Stanford researchers develop acrobatic space rovers to explore moons and asteroids

An autonomous system for exploring the solar system’s smaller members, such as moons and asteroids, could bring us closer to a human mission to Mars.

Stanford researchers, in collaboration with NASA’s Jet Propulsion Laboratory and the Massachusetts Institute of Technology, have designed a robotic platform that could take space exploration to new heights.

The mission proposed for the platform involves a mother spacecraft deploying one or several spiked, roughly spherical rovers to the Martian moon Phobos. Measuring about half a meter wide, each rover would hop, tumble and bound across the cratered, lopsided moon, relaying information about its origins, as well as its soil and other surface materials.

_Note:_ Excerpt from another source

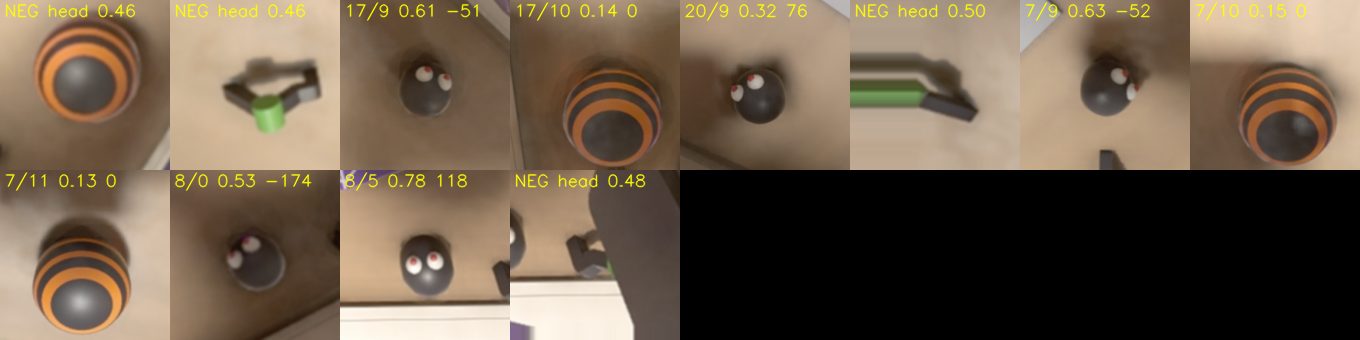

Developed by Marco Pavone, an assistant professor in Stanford’s Department of Aeronautics and Astronautics, the system relies on a synergistic relationship between the mother spacecraft, known as the Phobos Surveyor, and the rovers it houses, called “hedgehogs.” The Phobos Surveyor, a coffee-table-sized vehicle flanked by two umbrella-shaped solar panels, would orbit around Phobos throughout the mission. The researchers have already constructed a prototype.

The Surveyor would release only one hedgehog at a time. Together, the mothership and hedgehogs would work together to determine the hedgehog’s position and orientation. Using this information, they would map a trajectory, which the mother craft would then command the hedgehog to travel.

In turn, the spiky explorers would relay scientific measurements back to the Phobos Surveyor, which would forward the data to researchers on Earth. Based on their analysis of the data, the scientists would direct the mothership to the next hedgehog deployment site.

An entire mission would last two to three years. Just flying to Phobos would take the Surveyor about two years. Then the initial reconnaissance phase, during which the Surveyor would map the terrain, would last a few months. The mothership would release each of the five or six hedgehogs several days apart, allowing scientists enough time to decide where to release the next hedgehog.

For many decisions, Pavone’s system renders human control unnecessary. “It’s the next level of autonomy in space,” he said.